Mango Protein Smoothie with Ginger

This invigorating smoothie combines mango protein shake with ginger for a spicy kick and digestive benefits.

Ingredients
  • 1 cup Low-Calorie Mango Protein Shake
  • 1 teaspoon fresh ginger, grated
  • 1/2 cup carrot juice
  • 1/2 cup ice
Instructions
  1. 1. Blend the mango protein shake, ginger, carrot juice, and ice until smooth.
  2. 2. Pour into a glass and enjoy immediately for a refreshing drink.
  3. 3. Garnish with a slice of ginger if desired.

Mango Avocado Salad Dressing

A creamy and healthy dressing made from mango protein shake and avocado, perfect for drizzling over salads.

Ingredients
  • 1/2 cup Low-Calorie Mango Protein Shake
  • 1/2 avocado
  • 1 tablespoon lime juice
  • Salt and pepper to taste
Instructions
  1. 1. In a blender, combine the mango protein shake, avocado, lime juice, salt, and pepper.
  2. 2. Blend until smooth and creamy.
  3. 3. Use as a dressing over your favorite salad.

Mango Protein Energy Bites

These no-bake energy bites are made with mango protein shake and oats, perfect for a quick snack on the go.

Ingredients
  • 1 cup Low-Calorie Mango Protein Shake
  • 1 cup rolled oats
  • 1/4 cup almond butter
  • 1/4 cup honey
  • 1/4 cup chopped nuts
Instructions
  1. 1. In a bowl, mix the mango protein shake, rolled oats, almond butter, honey, and chopped nuts.
  2. 2. Form into small balls and place on a baking sheet.
  3. 3. Refrigerate for 30 minutes before enjoying.

Frequently Asked Questions (FAQ)

Is this smoothie suitable for weight loss?

Yes, it is low in calories and high in nutrients, making it a great option for weight management.

Can I use frozen mango for this smoothie?

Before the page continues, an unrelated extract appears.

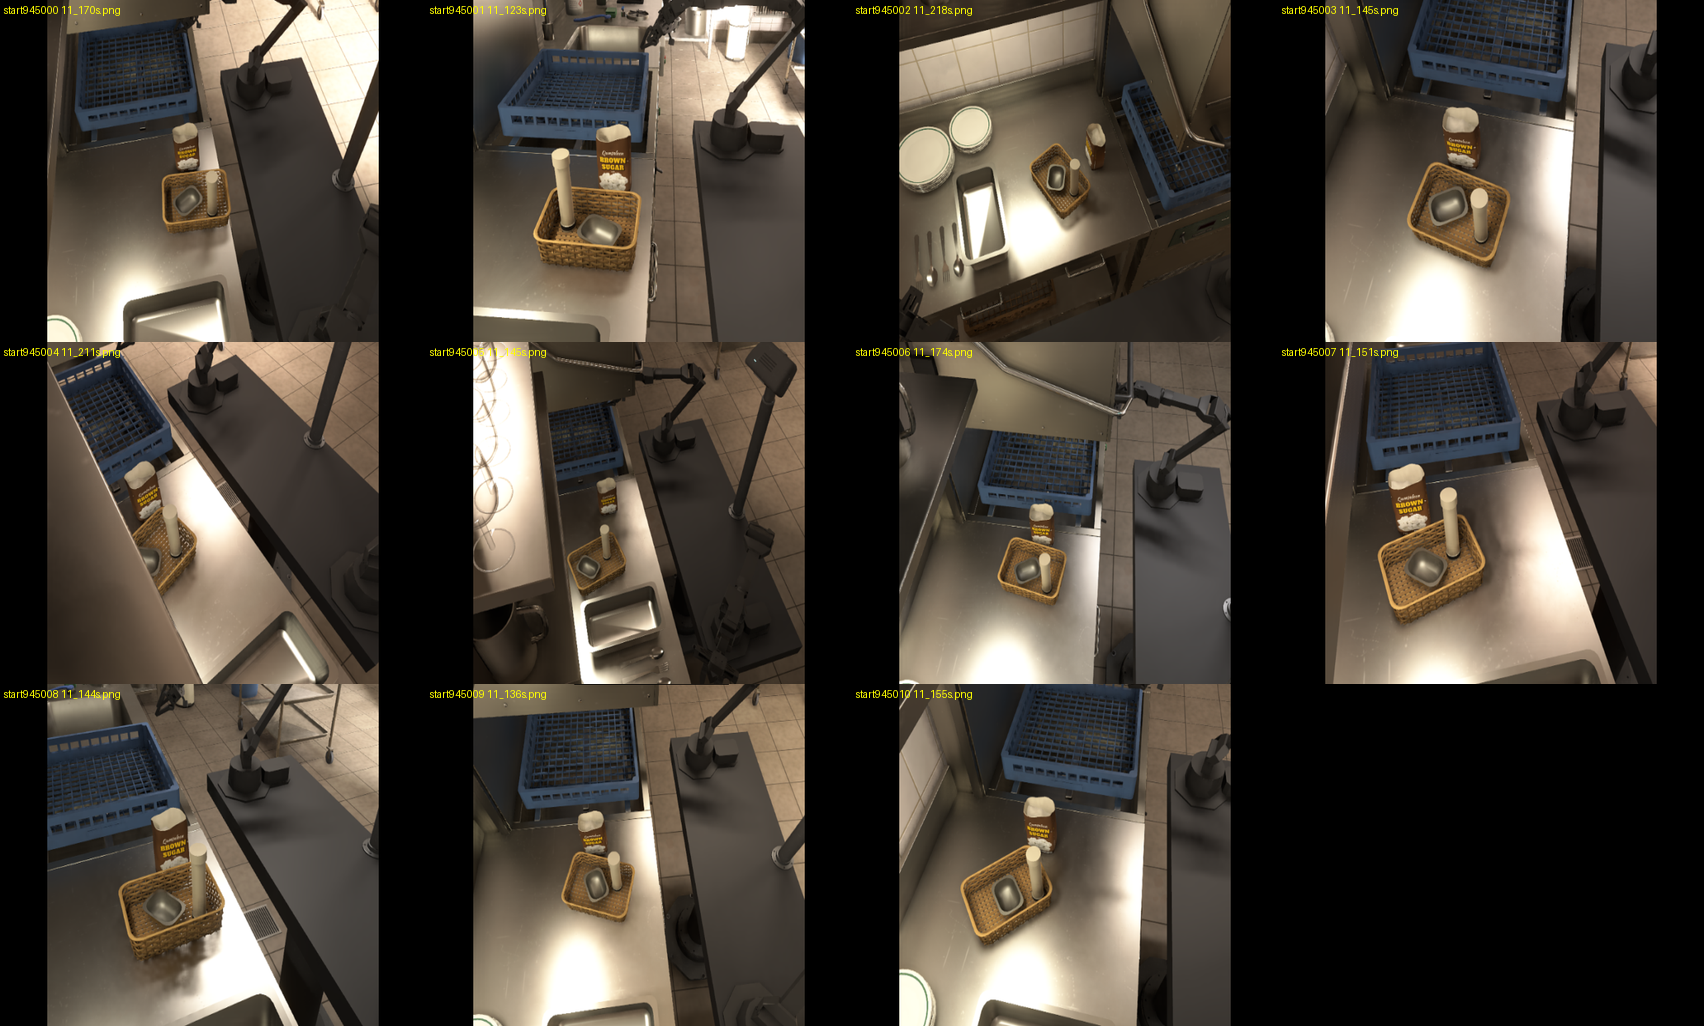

Absolutely! Frozen mango can add a creamy texture and chill the smoothie.

What type of protein powder should I use?

You can use whey, plant-based, or any protein powder of your choice.

How can I make this smoothie vegan?

Use plant-based protein powder and a non-dairy milk alternative.

Can I add other fruits?

Yes, you can mix in other fruits like bananas or berries for added flavor and nutrients.

How long can I store this smoothie?

It is best consumed fresh, but can be stored in the fridge for up to 24 hours.

Is this smoothie high in sugar?

While it contains natural sugars from mango, it is low in added sugars.

Can I add greens to this smoothie?

Yes, adding spinach or kale can enhance the nutrient profile without altering the taste significantly.